Не давая Сергею ничего сказать, Дегтярёв отключил телефон. За спиной послышался шум, он обернулся. Дёргалась ручка двери, как будто кто-то лениво играл с ней с той стороны. У Дегтярёва в душе полыхнуло бешенством. Он представил, как Оверчук стоит с той стороны двери и с обычной своей вальяжной улыбочкой развлекается тем, что нажимает на ручку. «Сволочь, даже постучать по-человечески не может, везде надо важность свою продемонстрировать!» Почему-то в этот момент Дегтярёву не показалось, что представившаяся ему картина нелепа и Оверчук в жизни бы так не поступил. В такой форме долго копившаяся злость на Оверчука нашла выход. Владимир Сергеевич быстро подошёл к двери, отпер её и рывком рванул на себя. С той стороны ручку держали и не успели вовремя отпустить, поэтому человек почти ввалился из коридора в кабинет. И это был вовсе не Оверчук.
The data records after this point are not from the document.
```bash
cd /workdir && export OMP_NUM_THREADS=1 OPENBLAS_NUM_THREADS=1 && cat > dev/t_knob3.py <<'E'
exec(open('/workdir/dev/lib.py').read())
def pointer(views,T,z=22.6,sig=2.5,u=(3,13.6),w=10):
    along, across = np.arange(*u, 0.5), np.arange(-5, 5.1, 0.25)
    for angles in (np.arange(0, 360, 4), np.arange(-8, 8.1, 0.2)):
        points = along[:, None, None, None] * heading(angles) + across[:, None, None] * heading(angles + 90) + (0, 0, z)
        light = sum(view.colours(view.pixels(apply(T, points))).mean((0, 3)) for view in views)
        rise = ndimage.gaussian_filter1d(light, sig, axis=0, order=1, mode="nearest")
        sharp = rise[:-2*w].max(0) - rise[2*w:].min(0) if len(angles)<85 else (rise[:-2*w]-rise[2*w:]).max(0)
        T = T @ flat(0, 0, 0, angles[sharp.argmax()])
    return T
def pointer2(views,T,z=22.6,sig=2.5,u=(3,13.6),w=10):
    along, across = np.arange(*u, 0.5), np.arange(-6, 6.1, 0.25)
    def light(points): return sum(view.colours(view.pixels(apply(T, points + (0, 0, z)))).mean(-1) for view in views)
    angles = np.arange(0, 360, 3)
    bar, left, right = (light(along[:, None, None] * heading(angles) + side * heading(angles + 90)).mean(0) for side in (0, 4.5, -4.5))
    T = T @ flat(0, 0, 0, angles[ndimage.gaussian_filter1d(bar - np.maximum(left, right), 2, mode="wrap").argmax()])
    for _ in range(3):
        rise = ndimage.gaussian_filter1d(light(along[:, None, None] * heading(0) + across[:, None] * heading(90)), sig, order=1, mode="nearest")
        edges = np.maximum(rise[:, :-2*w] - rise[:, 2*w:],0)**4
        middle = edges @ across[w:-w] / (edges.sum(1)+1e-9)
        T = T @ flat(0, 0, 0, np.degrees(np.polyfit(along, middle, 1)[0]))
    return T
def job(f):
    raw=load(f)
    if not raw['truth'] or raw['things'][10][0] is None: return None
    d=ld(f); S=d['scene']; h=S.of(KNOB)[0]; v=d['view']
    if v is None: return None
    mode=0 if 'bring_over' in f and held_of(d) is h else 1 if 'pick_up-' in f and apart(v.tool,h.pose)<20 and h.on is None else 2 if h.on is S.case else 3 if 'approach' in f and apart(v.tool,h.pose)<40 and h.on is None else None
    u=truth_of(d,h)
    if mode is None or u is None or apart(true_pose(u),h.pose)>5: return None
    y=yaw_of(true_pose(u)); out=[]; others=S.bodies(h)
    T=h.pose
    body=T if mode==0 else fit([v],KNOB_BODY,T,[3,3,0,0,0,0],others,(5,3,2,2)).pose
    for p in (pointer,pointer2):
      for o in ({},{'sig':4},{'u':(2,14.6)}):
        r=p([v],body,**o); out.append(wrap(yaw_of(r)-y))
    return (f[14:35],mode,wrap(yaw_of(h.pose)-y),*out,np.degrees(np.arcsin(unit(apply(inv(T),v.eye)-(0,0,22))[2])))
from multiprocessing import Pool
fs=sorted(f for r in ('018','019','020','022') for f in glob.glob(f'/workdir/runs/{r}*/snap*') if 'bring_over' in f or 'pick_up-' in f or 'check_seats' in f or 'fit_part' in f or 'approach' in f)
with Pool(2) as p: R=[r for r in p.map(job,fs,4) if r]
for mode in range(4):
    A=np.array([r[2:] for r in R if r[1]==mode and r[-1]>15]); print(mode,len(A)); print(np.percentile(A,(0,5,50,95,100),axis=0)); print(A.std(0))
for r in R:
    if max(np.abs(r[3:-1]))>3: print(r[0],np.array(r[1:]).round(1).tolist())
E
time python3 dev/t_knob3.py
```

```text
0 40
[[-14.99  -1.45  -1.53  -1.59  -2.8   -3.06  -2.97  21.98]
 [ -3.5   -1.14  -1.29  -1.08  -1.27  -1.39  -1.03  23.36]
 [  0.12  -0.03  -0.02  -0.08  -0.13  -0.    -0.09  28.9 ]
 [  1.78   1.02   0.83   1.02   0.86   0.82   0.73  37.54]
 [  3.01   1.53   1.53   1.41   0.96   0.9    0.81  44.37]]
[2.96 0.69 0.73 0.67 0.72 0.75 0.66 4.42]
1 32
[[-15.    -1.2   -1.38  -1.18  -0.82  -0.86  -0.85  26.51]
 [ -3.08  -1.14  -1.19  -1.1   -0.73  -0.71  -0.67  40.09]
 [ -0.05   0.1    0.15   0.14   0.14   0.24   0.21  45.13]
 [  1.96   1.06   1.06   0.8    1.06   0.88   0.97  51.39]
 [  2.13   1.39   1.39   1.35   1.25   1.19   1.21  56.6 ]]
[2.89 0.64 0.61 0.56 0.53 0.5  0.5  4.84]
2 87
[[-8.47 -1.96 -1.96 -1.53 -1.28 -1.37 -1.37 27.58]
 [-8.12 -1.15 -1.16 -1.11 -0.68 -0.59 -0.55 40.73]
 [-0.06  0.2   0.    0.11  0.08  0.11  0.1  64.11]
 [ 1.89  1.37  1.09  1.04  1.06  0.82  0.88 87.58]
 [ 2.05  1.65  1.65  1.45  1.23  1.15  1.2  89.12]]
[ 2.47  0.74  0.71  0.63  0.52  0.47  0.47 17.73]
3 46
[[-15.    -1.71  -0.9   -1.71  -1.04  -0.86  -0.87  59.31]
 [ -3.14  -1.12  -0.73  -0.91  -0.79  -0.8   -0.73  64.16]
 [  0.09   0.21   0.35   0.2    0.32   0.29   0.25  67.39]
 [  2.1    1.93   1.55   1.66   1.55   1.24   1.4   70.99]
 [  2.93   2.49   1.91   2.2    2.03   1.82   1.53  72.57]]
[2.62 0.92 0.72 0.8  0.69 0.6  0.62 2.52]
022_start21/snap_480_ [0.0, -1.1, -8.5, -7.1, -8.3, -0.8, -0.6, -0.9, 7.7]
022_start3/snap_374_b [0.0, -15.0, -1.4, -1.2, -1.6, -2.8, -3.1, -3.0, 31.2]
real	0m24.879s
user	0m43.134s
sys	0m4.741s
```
— Коля? — удивился Дегтярёв. — Что случилось? Тебя же Оверчук… Коля?
Николай Минаев стоял перед Владимиром Сергеевичем, не шевелясь. Нижняя часть лица его, руки, грудь, плечи были буквально залиты кровью. Её металлический запах волной ударил в Дегтярёва. Но самым страшным было не это. Самым страшным были глаза Минаева. В них не было ничего. Никакого выражения вообще. И в них не было даже жизни. Как будто подёрнутые какой-то мутной плёнкой, не мигая и не отрываясь, они смотрели на Владимира Сергеевича.
Он почувствовал, как по спине поползли мурашки и волосы на голове встают дыбом. Никогда в жизни ему не было так страшно, как сейчас, когда он посмотрел в глаза ожившего трупа. А в том, что он смотрит в глаза трупа, Дегтярёв не усомнился ни на мгновение. В них было нечто, на что не должен смотреть человек, что ему не положено видеть. Владимиру Сергеевичу показалось, что если он будет смотреть в них ещё одну секунду, он просто обмочит штаны от страха. И он попятился назад.
Его отступление как будто послужило сигналом для зомби. До того стоявший неподвижно, он вдруг вытянул руки и пошёл следом, очень неуклюже, но неожиданно быстро. При этом он издал какой-то придушенный, скулящий звук, напугавший Дегтярёва ещё больше. Он заскочил за свой стол, широкий и массивный, оглядываясь в поисках чего-либо, что может послужить оружием. Оружие настоящее, пистолет, висело у Николая на поясе, в открытой кобуре, но с тем же успехом оно могло лежать на заводе, где его сделали.
Стол задержал мертвяка, он как будто растерялся, не зная, с какой стороны ему пойти. Затем начал обходить его по часовой стрелке, но Дегтярёв, словно играя в детские «догонялки», тоже сместился в сторону, оставляя расстояние между собой и противником неизменным. Мертвяк остановился, затем снова пошёл. Дегтярёв тоже двинулся по кругу. Стол был тяжёлым, в одной его тумбе был встроенный сейф, поэтому Владимир Сергеевич не боялся того, что противнику удастся отшвырнуть его в сторону. И пока стол был ему единственной защитой, потому что ничего, что может быть оружием, он по-прежнему в своём кабинете не видел. Надо было добраться до пистолета, торчащего из открытой кобуры на поясе у Минаева. И ещё вспомнить, как из пистолета стреляют.